How Much Will I Pay Using A Medicare Advantage Health plan?
You can usually save lots of money by choosing to enroll into a Medicare Advantage plan. The reason is that many Medicare Advantage Health plans offer coverage with a $0 plan premium. This means that you are not having to pay large monthly premiums, and offers you the opportunity for great savings. Some plans even pay you to enroll with them!
As crazy as that sounds it is absolutely true. They call it a Part B buyback and they will reduce what you have to pay for your Part B of Medicare. Sometimes it is just a portion of it, and in some cases they pay the whole thing. The bottom line is that it ends up putting more money into your pocket at the end of every month.
Since many Medicare Advantage plans cover routine care at a $0 cost, you could end up going to your annual doctor’s visit, having your eyes checked, doing your routine screenings, and end up literally paying nothing for the year in health care costs. If you do end up sick or having procedures performed, there are generally low co-pays that you will have to pay at that time.
Why Should I Join a Medicare Advantage Health Plan?

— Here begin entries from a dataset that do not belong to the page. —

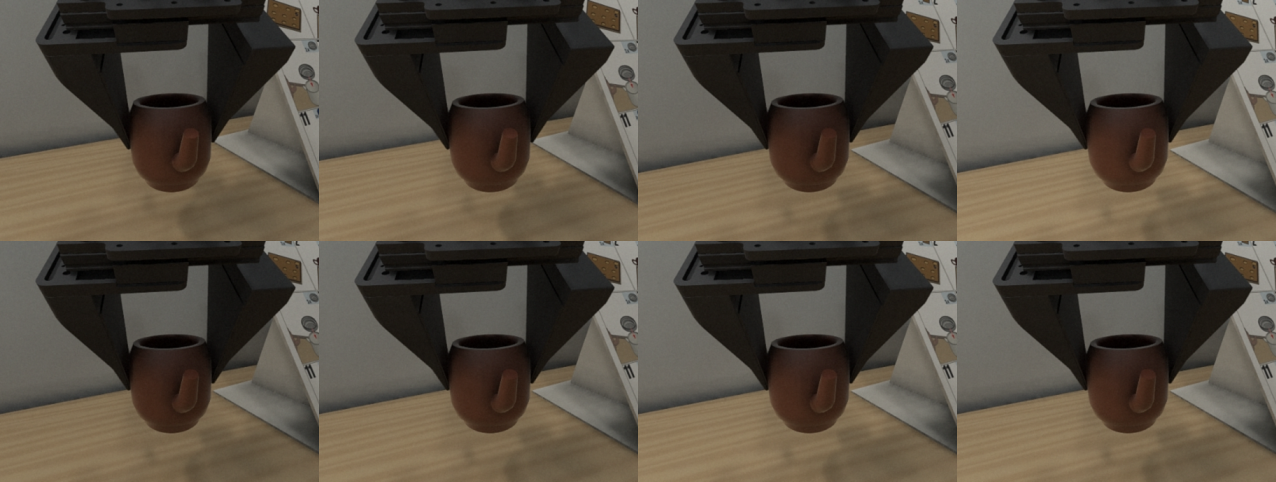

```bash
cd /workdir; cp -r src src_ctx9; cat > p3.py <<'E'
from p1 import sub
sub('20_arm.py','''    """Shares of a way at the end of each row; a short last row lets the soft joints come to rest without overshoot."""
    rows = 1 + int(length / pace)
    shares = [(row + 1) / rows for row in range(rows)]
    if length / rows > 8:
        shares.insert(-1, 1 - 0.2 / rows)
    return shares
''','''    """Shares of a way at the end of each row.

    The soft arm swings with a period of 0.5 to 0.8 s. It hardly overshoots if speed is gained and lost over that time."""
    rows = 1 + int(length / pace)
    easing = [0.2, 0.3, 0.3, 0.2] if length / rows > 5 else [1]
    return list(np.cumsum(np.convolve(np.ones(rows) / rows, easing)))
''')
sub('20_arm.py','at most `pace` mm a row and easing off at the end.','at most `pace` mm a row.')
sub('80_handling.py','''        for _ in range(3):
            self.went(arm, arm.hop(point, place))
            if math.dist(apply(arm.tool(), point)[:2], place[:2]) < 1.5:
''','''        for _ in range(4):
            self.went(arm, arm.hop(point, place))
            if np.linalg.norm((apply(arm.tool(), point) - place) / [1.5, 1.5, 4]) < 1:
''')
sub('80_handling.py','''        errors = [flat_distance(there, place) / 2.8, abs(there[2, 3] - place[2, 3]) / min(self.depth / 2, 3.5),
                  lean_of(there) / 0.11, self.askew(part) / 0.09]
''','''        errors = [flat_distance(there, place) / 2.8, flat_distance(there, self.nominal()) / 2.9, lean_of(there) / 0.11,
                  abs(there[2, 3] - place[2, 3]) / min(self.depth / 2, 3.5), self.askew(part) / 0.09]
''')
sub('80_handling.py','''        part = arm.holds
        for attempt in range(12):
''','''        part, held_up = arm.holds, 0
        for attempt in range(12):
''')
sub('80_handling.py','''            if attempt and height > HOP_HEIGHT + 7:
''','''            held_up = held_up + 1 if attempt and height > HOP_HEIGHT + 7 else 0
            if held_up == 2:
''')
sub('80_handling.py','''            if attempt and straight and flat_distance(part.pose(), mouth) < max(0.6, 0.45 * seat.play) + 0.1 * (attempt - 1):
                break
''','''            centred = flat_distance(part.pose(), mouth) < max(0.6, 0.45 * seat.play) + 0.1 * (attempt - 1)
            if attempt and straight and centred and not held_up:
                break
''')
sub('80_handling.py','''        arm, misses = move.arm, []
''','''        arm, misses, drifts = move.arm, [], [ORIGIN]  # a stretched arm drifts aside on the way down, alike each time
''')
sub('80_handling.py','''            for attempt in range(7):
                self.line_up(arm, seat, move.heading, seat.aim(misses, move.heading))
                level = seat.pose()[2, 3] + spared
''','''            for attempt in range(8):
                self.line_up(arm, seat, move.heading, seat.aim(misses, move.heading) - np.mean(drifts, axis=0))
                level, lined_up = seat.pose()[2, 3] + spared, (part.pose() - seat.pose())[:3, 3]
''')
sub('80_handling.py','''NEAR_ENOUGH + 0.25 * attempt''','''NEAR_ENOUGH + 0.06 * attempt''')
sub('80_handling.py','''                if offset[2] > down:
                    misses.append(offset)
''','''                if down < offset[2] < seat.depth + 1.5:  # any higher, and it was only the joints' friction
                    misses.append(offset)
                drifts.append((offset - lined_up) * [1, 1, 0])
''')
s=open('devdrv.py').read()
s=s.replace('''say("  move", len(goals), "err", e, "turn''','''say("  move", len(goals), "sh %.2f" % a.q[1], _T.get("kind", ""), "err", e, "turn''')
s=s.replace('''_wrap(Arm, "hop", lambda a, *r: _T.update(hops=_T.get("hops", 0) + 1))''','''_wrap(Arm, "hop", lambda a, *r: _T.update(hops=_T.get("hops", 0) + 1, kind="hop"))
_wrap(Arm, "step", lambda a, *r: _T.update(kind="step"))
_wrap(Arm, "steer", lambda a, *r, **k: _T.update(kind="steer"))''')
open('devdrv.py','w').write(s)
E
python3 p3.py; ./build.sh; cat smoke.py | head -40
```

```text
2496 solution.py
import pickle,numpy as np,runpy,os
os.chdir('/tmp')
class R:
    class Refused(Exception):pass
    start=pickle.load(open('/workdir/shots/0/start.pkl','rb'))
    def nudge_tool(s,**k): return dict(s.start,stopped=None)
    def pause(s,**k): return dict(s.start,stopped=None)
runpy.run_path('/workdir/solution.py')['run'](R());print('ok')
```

There are many reasons to join a Medicare Advantage plan. Besides saving money on a monthly basis, you are also provided with the protection of a Maximum Out of Pocket. Original Medicare does not offer a MOOP or Maximum Out of Pocket.
This means that if you went into the hospital with Original Medicare and had a major surgery done, you could easily end up on the wrong side of a $100,000 hospital bill. This will not happen when you are enrolled into a Medicare Advantage plan. The Maximum Out of Pocket caps the amount of cost that you are responsible for if the worst case scenario happens to you. Many times these MOOP’s are under $5,000 and most of the time under $10,000.
Is Medicare Advantage Still Medicare?
When you join a Medicare Advantage plan, you absolutely do NOT lose your Medicare coverage. In fact, in the Medicare and You handbook, Medicare Advantage is referred to as Medicare Part C. When you think of Medicare Part C, think of C = Complete.
It combines your Part A, Part B, and Part D benefits into one nice convenient insurance coverage. You do receive a new insurance card from the company that you join which you must use like any other typical insurance when visiting the doctor. The confusion comes in because you are no longer showing your Medicare card at the doctor’s office. You still have Medicare!
What happens is that your Medicare Advantage insurance company is paying your bills now instead of Medicare. Medicare in turn pays the Medicare Advantage company every month to handle your medical bills. The bottom line is that joining a Medicare Advantage health plan does not kick you out of Medicare, but instead typically enhances your Medicare coverage.